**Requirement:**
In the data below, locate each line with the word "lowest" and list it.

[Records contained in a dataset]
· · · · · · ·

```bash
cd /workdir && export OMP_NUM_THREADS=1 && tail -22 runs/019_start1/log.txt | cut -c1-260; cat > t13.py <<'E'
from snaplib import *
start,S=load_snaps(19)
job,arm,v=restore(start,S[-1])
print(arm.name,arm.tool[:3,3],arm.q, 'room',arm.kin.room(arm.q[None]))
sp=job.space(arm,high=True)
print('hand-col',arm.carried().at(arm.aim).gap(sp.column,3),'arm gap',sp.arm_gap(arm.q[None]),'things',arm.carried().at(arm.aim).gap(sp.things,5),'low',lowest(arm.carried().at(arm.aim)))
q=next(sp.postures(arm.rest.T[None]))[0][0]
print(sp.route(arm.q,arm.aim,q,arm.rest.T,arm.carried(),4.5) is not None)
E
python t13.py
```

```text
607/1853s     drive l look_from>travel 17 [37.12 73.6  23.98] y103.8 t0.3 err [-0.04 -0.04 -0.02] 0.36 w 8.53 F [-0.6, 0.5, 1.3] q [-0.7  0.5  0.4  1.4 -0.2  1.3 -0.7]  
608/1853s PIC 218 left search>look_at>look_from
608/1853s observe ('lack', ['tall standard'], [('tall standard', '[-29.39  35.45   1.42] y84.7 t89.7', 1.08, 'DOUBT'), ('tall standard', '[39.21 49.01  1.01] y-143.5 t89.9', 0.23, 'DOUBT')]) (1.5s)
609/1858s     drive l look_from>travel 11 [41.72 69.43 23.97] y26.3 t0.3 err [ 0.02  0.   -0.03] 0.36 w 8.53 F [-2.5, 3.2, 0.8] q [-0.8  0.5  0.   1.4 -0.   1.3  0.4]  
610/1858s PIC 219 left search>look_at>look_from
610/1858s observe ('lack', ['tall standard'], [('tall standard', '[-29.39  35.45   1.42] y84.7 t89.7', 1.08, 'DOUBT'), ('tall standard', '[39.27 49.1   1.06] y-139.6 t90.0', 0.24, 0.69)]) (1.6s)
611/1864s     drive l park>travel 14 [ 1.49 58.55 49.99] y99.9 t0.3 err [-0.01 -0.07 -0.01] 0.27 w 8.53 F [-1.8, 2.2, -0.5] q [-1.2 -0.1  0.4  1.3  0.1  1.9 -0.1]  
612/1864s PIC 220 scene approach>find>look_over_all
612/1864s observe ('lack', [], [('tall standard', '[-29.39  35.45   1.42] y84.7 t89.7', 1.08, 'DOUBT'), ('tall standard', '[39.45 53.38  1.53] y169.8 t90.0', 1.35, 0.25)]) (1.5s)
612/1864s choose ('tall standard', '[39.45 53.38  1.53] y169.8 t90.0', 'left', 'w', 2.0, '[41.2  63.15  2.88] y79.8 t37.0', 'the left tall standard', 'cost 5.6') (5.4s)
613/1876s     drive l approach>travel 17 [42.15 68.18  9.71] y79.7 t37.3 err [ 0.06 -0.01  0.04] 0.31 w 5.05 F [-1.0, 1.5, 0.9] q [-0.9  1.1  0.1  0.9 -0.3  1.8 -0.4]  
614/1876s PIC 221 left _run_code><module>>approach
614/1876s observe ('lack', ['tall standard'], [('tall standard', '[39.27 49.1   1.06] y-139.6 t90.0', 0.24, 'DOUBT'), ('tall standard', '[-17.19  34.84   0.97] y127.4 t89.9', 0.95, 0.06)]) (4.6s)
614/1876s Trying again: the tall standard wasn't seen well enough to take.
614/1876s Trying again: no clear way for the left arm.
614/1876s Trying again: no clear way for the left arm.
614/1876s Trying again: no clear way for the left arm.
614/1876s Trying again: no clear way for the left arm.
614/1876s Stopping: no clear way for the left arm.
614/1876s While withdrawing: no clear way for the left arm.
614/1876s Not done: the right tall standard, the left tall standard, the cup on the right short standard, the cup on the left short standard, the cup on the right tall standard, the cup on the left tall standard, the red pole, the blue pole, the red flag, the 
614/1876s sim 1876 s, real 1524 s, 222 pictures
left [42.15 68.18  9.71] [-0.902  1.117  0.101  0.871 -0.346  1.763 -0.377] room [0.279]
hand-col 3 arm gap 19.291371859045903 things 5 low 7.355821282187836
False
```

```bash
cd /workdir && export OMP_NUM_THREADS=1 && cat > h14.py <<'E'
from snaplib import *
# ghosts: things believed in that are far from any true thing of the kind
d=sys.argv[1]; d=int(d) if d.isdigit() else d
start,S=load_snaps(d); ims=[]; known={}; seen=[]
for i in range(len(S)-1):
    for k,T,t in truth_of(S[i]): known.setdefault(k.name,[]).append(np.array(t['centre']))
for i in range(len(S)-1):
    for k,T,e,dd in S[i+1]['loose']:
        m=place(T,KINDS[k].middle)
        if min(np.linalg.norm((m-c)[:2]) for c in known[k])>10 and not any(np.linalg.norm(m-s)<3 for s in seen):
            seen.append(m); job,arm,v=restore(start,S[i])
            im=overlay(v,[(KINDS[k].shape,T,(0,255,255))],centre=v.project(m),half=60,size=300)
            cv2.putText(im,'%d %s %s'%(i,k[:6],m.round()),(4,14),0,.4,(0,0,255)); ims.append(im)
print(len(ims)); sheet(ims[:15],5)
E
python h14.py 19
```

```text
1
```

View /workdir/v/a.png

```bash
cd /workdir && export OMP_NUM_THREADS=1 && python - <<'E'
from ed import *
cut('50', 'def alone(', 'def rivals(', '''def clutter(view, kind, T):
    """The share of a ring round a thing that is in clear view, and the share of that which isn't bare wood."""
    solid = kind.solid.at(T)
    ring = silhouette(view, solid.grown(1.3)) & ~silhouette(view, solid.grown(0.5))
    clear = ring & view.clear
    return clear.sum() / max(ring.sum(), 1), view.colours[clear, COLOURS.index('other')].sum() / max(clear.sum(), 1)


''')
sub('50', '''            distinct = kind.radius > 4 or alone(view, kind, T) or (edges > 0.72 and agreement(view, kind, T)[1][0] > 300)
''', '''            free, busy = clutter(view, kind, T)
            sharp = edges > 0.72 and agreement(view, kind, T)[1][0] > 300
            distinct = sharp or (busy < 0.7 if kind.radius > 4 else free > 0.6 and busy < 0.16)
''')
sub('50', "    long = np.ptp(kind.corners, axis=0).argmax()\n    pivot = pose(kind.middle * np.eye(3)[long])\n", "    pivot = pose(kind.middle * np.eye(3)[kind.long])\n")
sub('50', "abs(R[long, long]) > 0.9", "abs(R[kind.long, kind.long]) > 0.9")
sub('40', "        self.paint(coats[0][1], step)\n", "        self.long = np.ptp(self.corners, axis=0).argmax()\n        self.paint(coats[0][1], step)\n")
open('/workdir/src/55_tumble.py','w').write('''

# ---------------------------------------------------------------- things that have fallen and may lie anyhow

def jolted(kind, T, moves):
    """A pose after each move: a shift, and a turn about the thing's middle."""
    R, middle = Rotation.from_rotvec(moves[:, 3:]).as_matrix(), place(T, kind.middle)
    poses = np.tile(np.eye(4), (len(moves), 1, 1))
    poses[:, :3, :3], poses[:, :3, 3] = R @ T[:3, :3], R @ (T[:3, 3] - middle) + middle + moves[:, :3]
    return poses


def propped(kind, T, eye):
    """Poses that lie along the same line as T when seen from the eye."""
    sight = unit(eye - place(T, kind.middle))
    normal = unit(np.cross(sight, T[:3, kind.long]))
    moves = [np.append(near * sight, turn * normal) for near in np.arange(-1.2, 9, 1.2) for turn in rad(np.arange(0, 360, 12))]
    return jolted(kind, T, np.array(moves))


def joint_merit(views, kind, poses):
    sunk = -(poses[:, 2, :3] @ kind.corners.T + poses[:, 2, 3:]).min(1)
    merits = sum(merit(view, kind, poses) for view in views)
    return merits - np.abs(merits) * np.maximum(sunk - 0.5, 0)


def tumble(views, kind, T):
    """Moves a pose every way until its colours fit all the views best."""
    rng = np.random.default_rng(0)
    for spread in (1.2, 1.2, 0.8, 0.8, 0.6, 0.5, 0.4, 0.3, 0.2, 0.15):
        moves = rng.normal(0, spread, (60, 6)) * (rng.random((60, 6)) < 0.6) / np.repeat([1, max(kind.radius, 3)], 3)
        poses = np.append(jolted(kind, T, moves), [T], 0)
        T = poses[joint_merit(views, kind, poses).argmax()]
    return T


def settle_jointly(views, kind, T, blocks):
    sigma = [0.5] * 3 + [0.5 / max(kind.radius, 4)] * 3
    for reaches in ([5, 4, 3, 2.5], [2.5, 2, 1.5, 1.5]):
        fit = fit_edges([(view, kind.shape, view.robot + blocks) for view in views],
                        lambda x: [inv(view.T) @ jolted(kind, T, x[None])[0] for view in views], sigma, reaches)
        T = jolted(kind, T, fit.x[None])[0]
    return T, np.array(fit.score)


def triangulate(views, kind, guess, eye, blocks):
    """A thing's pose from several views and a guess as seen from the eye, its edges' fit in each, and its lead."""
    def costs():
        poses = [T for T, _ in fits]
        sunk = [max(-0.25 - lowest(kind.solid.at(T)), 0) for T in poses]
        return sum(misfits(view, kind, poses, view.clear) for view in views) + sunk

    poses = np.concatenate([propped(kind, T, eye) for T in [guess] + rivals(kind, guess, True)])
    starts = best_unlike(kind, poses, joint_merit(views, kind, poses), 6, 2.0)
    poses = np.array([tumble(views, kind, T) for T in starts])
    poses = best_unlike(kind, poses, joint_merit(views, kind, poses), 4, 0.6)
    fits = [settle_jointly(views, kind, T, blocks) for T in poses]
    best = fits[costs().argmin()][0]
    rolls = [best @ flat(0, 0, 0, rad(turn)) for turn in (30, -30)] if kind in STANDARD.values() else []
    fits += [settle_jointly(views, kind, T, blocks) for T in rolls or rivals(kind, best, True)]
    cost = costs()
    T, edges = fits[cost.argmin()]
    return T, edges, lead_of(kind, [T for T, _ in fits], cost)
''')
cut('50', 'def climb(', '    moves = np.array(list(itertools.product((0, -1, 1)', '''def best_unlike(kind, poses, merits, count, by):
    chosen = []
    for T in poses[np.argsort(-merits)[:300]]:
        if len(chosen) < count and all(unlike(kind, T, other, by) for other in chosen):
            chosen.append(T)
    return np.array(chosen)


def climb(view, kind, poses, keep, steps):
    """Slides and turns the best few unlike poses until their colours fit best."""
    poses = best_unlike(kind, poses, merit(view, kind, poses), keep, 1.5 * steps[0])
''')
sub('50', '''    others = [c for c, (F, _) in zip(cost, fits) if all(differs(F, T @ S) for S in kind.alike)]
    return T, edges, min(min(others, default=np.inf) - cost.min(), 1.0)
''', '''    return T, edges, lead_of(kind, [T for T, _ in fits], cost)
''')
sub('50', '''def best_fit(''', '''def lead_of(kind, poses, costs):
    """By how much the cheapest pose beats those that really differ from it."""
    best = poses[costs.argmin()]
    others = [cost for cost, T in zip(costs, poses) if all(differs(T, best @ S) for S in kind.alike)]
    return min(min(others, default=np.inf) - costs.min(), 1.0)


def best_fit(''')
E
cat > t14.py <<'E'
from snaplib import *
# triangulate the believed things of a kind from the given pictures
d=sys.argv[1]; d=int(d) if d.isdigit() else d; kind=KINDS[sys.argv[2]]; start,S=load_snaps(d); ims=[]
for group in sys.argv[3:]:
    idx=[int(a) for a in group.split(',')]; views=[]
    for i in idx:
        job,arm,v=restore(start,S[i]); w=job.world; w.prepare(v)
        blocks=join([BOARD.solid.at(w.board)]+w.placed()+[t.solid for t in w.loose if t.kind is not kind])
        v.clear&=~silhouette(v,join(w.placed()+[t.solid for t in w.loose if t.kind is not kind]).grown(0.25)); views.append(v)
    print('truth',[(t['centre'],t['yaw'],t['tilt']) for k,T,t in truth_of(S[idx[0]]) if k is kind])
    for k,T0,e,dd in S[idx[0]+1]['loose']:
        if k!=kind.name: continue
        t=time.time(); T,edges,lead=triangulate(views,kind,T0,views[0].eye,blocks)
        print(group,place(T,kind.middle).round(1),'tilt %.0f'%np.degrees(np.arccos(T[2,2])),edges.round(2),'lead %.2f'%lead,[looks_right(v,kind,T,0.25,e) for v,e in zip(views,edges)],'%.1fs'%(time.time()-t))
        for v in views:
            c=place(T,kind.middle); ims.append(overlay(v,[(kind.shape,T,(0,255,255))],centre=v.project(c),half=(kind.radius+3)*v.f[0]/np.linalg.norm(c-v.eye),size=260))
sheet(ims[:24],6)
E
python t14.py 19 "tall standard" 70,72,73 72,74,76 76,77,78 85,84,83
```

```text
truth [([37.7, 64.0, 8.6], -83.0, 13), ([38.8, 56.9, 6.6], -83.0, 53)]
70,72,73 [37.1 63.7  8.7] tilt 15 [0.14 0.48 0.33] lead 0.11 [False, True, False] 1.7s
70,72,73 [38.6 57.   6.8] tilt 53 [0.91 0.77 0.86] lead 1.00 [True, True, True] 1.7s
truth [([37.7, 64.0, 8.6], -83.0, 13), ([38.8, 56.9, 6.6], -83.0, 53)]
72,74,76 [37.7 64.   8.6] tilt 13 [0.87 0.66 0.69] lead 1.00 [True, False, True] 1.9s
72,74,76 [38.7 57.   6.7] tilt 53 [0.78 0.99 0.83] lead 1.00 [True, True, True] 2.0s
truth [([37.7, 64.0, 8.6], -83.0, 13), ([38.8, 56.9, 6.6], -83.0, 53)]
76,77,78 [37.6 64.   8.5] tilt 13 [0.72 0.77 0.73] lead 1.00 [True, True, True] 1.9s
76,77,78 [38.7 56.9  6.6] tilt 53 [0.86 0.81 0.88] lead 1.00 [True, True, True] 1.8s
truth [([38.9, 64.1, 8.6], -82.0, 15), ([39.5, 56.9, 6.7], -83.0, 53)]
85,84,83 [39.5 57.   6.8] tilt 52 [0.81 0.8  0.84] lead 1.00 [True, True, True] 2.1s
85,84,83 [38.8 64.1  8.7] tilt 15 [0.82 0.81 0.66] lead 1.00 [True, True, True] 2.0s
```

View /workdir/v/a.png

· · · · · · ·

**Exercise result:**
print('hand-col',arm.carried().at(arm.aim).gap(sp.column,3),'arm gap',sp.arm_gap(arm.q[None]),'things',arm.carried().at(arm.aim).gap(sp.things,5),'low',lowest(arm.carried().at(arm.aim)))
        sunk = [max(-0.25 - lowest(kind.solid.at(T)), 0) for T in poses]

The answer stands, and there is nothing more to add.